They fail because the organisation cannot govern what it cannot see. If vendors, accounts, integrations, and data access are spread across teams and systems, risk scoring becomes unreliable and offboarding is easily missed. Incomplete inventory turns vendor governance into an assumption rather than a control.

Why This Matters for Security Teams

Third-party risk programs usually assume a stable vendor list, a clean ownership model, and a reliable path to remove access when a relationship ends. In reality, incomplete inventory breaks all three. If procurement, IT, security, and engineering each track different sets of vendors, accounts, API keys, service connections, and data-sharing agreements, then scoring becomes subjective and offboarding becomes partial. That is exactly how dormant access persists long after a contract changes. NHI governance guidance in the Top 10 NHI Issues and NIST Cybersecurity Framework 2.0 both point to the same operational reality: asset visibility is a prerequisite for control, not a reporting detail.

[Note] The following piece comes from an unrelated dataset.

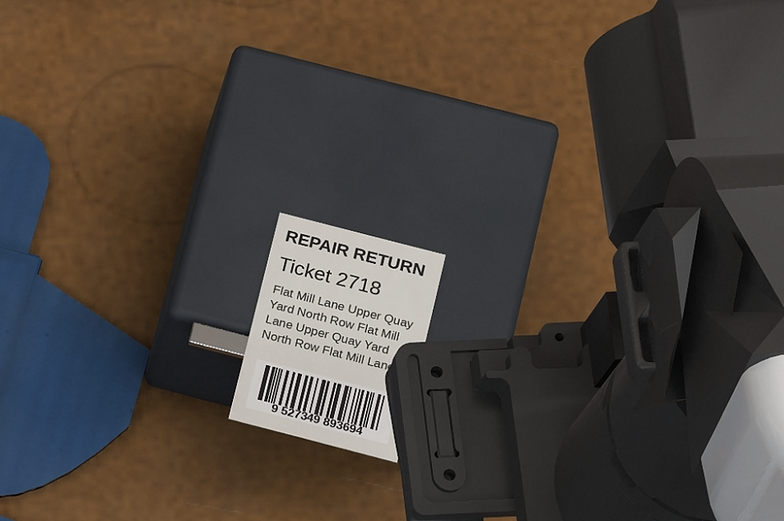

This matters even more because third-party access is often indirect. Vendors may not hold a named user account at all; they may operate through service principals, API tokens, CI/CD credentials, or embedded integrations that sit outside the standard vendor register. Without inventory that captures those NHI relationships, due diligence can look complete while actual exposure remains ungoverned. The risk is not just missed review cycles. It is missed enforcement of JIT access, missing revocation, and inaccurate assumptions about who can reach sensitive systems. The OWASP Non-Human Identity Top 10 treats this as a core identity problem, not a paperwork issue. In practice, many security teams encounter vendor access drift only after an incident forces a cross-system reconciliation, rather than through intentional governance.

How It Works in Practice

Effective third-party risk management starts with an inventory that is broad enough to capture the full access surface, not just the contract. That means recording the vendor, the business owner, the systems touched, the NHI assets involved, the data classes exposed, the credential type in use, and the review or revocation owner. Current guidance suggests treating secrets, service accounts, OAuth grants, API tokens, and machine-to-machine links as first-class third-party artefacts. The NHI Lifecycle Management Guide and Ultimate Guide to NHIs — Lifecycle Processes for Managing NHIs both emphasize that lifecycle control depends on knowing when identity is created, used, rotated, and retired.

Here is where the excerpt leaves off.